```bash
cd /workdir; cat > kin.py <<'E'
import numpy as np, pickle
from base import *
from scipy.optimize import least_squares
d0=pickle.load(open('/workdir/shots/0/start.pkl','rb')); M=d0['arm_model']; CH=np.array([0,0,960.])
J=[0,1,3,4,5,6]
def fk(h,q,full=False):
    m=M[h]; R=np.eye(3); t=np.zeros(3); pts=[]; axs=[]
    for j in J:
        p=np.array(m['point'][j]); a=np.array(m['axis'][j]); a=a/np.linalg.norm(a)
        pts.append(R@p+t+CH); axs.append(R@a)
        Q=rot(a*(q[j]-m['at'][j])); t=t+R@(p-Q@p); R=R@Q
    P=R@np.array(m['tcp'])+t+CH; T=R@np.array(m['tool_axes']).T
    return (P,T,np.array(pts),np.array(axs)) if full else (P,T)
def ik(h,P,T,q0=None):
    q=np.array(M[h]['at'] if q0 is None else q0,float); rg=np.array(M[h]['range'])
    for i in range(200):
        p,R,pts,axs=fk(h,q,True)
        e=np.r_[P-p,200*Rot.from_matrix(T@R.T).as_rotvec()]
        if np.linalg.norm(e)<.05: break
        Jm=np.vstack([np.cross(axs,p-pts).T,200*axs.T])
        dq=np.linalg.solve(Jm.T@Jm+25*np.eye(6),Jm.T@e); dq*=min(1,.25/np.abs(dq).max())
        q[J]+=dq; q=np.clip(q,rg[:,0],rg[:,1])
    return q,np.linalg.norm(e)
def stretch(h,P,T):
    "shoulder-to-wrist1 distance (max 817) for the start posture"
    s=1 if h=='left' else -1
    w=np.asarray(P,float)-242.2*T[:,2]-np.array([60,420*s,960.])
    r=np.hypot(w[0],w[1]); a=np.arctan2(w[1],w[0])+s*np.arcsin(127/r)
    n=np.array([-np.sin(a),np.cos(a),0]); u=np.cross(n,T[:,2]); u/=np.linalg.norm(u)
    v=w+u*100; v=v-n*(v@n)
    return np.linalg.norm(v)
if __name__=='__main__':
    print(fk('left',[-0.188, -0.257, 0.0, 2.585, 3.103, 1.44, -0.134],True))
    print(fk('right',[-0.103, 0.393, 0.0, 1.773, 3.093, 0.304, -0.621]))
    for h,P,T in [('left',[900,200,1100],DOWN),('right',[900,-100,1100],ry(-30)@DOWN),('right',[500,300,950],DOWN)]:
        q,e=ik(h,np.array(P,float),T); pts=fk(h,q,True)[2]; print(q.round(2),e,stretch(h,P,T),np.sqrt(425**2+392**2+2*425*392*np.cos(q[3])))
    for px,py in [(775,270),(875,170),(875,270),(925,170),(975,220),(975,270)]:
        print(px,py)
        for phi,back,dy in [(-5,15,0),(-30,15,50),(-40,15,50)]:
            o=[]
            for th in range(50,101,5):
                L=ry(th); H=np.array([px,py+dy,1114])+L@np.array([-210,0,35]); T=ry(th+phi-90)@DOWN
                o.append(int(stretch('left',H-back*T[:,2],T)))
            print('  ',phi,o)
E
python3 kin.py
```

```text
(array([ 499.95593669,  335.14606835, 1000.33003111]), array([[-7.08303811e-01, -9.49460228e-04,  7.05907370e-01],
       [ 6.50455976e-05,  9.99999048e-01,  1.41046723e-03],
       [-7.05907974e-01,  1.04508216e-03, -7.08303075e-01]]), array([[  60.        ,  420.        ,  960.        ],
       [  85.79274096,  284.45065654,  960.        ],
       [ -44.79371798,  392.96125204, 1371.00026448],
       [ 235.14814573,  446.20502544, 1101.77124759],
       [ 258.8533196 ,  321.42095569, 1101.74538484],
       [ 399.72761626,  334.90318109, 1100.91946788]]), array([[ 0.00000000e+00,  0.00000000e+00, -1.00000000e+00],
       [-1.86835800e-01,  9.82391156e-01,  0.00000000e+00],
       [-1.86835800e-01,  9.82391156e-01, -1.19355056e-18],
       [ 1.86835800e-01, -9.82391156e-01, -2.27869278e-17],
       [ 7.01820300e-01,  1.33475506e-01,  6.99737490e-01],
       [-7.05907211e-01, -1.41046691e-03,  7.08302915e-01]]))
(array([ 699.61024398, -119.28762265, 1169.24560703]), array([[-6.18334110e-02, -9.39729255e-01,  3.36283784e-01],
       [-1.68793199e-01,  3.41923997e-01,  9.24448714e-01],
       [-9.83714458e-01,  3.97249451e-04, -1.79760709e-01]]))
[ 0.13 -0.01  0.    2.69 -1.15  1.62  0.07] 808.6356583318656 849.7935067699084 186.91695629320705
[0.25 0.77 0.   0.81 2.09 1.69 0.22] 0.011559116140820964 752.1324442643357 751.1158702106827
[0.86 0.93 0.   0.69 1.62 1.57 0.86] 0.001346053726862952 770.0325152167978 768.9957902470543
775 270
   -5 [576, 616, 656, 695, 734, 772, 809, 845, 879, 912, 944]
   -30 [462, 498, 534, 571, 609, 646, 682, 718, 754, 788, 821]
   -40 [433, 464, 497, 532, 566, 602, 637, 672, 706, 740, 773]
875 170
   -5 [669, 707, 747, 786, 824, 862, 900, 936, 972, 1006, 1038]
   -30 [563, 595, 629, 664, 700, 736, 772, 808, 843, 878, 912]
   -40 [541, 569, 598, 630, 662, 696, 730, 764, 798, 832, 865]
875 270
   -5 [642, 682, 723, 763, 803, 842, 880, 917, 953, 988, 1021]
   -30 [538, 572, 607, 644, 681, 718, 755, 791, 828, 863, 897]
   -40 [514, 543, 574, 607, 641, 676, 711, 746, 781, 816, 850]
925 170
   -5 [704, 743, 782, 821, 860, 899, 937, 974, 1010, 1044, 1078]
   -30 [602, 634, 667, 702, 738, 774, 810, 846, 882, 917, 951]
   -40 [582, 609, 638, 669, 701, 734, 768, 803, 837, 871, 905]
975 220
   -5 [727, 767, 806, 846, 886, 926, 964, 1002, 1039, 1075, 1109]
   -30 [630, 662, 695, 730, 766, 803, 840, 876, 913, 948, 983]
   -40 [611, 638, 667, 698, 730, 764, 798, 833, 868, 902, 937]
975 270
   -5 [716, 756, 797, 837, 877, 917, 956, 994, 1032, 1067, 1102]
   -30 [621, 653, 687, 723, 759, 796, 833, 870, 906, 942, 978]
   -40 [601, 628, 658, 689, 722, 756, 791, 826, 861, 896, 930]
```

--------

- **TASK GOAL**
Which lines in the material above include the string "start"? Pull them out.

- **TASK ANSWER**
d0=pickle.load(open('/workdir/shots/0/start.pkl','rb')); M=d0['arm_model']; CH=np.array([0,0,960.])
    "shoulder-to-wrist1 distance (max 817) for the start posture"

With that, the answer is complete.